About
Walk into the lobby of a high-rise office building in Midtown Manhattan and ask the concierge for Sakagura. They’ll send you down a flight of stairs deep into the bowels of the skyscraper, where you’ll take a few marked turns to find your destination. It’s not a broom closet or a freight elevator. It’s one of the largest sake bars in the city.
Selected for its low rent, the space opened in 1996 and became one of the early portals into Japanese nightlife for Manhattanites. While concepts like izakaya, sake, and hibachi have gone mainstream, Sakagura is still literally underground.
Replete with ikebana, paper lanterns, bamboo accents, and a wall lined with sake taru barrels, the dimly lit, subterranean space transports you to midnight in Tokyo. The menu features all the classics you’d expect from an izakaya, from chawanmushi to chicken karaage. Its impressive sashimi offerings and an array of grilled items served on hot stones are surefire crowd-pleasers as well, but Sakagura’s crown jewel is its sake menu, with more than 260 options available.

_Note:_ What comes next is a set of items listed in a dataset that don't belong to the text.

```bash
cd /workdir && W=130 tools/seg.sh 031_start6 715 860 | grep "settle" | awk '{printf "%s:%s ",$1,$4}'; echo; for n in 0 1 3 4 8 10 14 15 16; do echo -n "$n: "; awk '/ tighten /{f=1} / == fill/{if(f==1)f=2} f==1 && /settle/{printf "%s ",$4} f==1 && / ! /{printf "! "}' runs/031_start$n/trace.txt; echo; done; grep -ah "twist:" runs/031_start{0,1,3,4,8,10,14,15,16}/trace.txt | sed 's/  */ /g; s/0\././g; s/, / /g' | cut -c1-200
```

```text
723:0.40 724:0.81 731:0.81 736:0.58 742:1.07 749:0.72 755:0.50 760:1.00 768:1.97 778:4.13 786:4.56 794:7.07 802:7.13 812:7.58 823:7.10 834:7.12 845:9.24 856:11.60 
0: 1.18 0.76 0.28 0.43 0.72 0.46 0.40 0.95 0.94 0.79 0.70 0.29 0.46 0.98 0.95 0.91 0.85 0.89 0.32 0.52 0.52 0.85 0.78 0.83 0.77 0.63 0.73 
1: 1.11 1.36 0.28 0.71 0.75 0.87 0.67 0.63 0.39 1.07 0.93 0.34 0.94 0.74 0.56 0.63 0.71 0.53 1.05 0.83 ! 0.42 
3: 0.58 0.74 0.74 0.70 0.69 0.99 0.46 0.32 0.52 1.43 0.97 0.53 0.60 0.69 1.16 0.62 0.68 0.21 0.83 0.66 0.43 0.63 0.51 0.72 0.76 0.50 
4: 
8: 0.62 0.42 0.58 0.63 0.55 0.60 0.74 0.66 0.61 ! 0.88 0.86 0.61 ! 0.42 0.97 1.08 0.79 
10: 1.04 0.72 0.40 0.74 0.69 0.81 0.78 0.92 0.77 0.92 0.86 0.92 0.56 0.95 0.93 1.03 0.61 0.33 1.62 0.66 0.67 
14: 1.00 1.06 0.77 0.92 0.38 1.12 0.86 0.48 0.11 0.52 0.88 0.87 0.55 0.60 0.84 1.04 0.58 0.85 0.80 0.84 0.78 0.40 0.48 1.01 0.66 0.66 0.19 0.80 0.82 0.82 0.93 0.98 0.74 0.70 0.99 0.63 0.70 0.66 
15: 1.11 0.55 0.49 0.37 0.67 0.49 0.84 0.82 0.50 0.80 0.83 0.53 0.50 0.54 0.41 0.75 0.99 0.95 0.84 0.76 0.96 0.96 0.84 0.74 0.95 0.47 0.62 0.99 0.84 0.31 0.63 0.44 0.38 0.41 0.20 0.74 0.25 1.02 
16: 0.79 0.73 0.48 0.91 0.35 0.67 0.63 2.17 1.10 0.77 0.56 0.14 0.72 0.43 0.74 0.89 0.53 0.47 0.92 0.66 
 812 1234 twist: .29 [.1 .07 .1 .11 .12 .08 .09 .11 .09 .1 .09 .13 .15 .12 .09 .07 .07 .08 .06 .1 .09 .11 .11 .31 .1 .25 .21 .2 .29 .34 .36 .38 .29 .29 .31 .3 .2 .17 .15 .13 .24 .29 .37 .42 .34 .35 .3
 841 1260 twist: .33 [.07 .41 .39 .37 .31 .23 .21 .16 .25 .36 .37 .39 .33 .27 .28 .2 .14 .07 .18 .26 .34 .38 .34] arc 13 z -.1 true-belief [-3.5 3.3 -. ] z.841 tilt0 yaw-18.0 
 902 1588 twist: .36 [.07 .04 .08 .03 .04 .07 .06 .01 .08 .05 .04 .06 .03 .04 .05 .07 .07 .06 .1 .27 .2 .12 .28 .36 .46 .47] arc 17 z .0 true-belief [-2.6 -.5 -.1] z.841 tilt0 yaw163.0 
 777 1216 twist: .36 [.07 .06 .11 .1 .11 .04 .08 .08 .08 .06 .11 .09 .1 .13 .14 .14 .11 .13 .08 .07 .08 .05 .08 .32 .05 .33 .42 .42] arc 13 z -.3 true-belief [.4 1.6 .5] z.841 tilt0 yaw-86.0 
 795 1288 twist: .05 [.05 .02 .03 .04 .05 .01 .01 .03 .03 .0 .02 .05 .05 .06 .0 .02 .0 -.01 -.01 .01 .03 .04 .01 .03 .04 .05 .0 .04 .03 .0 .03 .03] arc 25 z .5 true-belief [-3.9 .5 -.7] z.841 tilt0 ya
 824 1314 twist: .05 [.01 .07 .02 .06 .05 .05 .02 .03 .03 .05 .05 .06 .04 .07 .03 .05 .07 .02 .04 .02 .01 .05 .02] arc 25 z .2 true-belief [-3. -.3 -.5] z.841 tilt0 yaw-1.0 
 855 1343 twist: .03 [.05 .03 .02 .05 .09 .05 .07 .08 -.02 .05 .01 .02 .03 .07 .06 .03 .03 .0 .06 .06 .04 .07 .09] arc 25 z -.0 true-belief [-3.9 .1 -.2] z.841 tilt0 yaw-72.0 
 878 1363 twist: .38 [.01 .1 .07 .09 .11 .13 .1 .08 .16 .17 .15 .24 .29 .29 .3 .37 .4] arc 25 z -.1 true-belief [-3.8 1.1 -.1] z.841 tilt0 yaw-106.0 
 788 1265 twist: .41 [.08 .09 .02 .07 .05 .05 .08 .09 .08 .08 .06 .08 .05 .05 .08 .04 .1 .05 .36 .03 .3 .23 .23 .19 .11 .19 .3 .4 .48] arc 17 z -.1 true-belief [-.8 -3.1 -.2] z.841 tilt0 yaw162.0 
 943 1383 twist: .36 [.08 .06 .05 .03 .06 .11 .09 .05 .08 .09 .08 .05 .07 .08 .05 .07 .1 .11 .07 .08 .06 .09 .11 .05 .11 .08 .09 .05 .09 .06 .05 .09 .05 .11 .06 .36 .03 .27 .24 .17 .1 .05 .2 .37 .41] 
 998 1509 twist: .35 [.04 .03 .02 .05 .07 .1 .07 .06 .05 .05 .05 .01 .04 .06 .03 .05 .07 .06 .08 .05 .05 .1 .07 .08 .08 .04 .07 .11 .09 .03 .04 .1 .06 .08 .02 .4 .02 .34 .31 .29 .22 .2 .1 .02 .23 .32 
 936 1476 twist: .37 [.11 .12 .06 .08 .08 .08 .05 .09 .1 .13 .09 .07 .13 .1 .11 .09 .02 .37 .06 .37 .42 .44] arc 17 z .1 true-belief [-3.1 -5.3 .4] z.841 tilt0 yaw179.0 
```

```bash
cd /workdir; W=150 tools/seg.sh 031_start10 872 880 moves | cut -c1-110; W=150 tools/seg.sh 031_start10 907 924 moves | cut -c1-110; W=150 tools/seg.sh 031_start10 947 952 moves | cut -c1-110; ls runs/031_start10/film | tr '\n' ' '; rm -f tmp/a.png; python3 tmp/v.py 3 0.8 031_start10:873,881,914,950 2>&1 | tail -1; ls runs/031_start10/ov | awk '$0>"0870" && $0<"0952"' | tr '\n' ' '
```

The sake menu divides its offerings into technique and, within those categories, by region. If there's something for everyone, there's also a lot that no one at the table has ever heard of. Ever tried a fruit sake made with yuzu citrus, peach, and strawberry? Cedar-aged sake? What about sparkling sake?
With all the money you’ll save not having to fly to Tokyo, you could surely afford to do some exploring.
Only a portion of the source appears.